Is Credit Suisse, the bad apple of European banking, really 'too big to fail, too big to be saved'? (2024)

On a day when all attention would usually be focused on Westminster, the Square Mile had more pressing issues to deal with than Jeremy Hunt’s Budget.

“Credit Suisse has dominated everyone’s attention on the trading floor,” says one City trader. “The Budget failed to garner any attention.”

For years, Credit Suisse has been the bad apple of the European banking industry. A series of costly and cack-handed blunders had cost it billions and seen its share price slide almost continuously.

But on Wednesday, what had been a slow-burning mess exploded into an acute crisis that triggered a scramble across City trading floors.

What triggered the panic was two words: “Absolutely not”.

Credit Suisse’s share price plunged as much as 30pc after its biggest investor said it will not stump up any more cash to backstop the struggling bank. Ammar Al Khudairy, chairman of the Saudi National Bank, ruled out any further support, saying there were "many reasons" not to put any more money in.

Market sentiment was already febrile following the collapse of Silicon Valley Bank (SVB) and amid lingering concerns about Credit Suisse. Al Khudairy’s words were like a match thrown into gasoline.

Investors frantically sought to figure out how bad things were and what it meant for the wider economy. The result was wild swings in prices of everything from oil to gold and government debt.
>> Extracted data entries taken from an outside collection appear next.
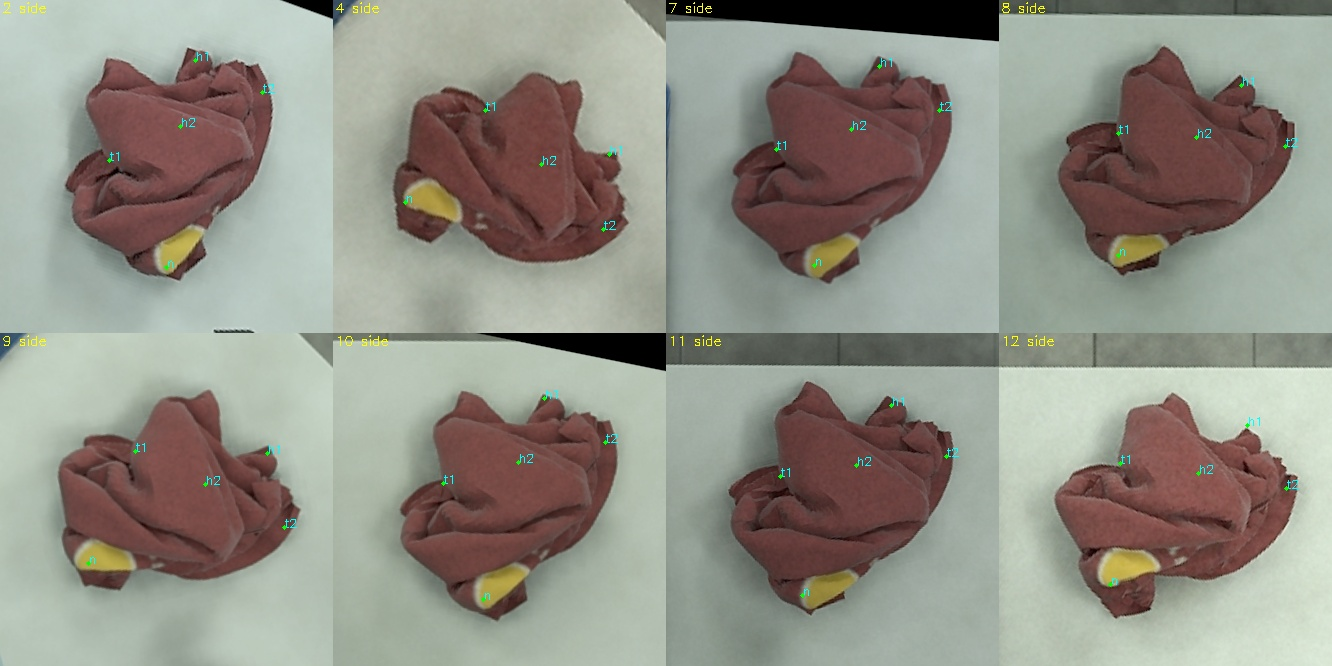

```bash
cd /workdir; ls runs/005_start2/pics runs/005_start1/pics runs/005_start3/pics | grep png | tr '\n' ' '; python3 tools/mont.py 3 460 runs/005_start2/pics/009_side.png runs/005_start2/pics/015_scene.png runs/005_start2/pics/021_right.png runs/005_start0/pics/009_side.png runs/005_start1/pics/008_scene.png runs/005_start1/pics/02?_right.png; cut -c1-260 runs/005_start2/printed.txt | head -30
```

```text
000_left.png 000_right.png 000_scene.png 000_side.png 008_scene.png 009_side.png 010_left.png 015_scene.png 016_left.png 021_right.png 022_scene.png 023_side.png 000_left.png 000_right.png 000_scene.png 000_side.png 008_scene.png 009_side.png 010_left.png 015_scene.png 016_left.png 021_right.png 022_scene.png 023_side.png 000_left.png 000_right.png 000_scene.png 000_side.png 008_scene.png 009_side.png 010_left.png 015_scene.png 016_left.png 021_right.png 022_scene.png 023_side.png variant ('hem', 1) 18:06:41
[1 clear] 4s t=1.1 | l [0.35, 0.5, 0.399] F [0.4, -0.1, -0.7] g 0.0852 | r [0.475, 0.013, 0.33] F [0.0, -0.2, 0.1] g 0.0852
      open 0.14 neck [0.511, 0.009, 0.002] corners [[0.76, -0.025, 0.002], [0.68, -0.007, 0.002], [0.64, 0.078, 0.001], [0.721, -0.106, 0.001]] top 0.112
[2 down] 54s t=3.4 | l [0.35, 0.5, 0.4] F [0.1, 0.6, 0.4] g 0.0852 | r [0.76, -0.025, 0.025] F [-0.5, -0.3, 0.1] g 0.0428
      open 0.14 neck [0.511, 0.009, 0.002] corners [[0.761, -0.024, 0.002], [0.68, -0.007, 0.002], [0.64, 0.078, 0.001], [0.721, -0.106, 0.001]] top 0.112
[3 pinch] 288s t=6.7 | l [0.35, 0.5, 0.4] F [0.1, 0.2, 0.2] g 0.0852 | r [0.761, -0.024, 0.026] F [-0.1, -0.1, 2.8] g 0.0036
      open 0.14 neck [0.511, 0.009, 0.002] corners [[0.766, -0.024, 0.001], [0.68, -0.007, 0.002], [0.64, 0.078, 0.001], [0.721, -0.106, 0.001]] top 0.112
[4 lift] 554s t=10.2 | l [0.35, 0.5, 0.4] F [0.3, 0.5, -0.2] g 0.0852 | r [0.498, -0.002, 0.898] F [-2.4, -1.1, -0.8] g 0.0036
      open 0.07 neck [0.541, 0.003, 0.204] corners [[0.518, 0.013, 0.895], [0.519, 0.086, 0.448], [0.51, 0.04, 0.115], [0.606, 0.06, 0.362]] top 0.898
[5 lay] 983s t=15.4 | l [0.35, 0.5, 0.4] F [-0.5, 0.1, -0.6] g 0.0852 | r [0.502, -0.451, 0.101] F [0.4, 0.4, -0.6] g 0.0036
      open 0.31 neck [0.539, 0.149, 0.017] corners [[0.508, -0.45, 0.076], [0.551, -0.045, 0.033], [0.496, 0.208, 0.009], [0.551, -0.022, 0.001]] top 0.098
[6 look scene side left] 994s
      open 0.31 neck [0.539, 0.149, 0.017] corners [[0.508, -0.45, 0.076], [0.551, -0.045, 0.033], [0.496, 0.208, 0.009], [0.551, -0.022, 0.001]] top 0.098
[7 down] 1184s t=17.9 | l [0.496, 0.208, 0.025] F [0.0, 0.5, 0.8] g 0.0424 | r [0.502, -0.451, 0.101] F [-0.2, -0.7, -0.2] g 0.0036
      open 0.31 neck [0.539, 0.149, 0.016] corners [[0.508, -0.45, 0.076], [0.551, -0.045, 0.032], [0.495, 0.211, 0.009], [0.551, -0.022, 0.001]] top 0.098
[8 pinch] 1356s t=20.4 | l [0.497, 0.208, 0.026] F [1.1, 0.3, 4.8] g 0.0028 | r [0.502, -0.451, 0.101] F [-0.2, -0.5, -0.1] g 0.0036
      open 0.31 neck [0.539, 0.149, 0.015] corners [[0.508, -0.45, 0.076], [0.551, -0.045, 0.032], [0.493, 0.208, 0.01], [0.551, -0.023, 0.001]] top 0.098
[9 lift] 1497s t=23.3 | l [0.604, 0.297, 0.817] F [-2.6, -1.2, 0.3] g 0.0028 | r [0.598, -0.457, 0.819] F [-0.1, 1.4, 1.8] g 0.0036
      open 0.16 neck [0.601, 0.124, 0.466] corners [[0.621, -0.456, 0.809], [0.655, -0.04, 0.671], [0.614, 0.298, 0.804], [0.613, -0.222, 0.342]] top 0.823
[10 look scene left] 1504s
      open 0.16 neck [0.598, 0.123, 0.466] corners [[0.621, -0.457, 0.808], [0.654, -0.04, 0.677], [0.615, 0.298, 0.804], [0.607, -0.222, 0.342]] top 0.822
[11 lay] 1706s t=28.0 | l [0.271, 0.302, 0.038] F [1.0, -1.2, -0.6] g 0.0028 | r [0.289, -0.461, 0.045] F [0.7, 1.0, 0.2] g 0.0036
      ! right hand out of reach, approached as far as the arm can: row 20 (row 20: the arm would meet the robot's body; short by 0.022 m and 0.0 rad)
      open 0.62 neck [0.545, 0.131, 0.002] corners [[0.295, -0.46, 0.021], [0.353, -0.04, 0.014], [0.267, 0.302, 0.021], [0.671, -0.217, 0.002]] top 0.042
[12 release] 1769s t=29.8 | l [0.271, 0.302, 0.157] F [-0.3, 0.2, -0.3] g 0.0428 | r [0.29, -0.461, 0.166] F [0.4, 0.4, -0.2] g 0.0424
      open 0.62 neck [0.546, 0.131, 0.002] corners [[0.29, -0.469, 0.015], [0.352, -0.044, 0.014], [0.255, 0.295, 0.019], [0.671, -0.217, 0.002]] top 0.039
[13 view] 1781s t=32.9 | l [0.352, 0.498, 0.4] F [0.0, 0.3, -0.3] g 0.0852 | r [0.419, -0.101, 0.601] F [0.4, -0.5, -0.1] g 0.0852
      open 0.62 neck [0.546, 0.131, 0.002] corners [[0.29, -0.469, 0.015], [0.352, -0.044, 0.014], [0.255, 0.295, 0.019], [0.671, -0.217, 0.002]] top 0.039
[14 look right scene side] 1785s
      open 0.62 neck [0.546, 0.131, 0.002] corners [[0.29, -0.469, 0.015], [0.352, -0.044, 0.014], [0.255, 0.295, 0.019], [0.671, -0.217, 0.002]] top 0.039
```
The bank's credit default swaps, which investors buy to protect themselves from a company defaulting on their debts, surged to a new record high as speculation swirled that it could be forced into a bailout.

Banking stocks across the world fell, while the price of oil dropped to its lowest level in over a year on concerns about possible recession.

The euro slumped nearly 2pc against the dollar as traders fretted about what it could mean for the eurozone’s economy.

The price of gold spiked and the yield on US government debt dropped sharply as investors rushed to put their money into safer assets.

Nouriel Roubini, an economist known as “Dr Doom”, raised the spectre of a Credit Suisse default becoming a “Lehman moment”.

He told Bloomberg TV: “The problem is that Credit Suisse, by some standards, might be too big to fail, but also too big to be saved.”

Early on Wednesday, Credit Suisse's chairman had ruled out government support as he sought to reassure investors.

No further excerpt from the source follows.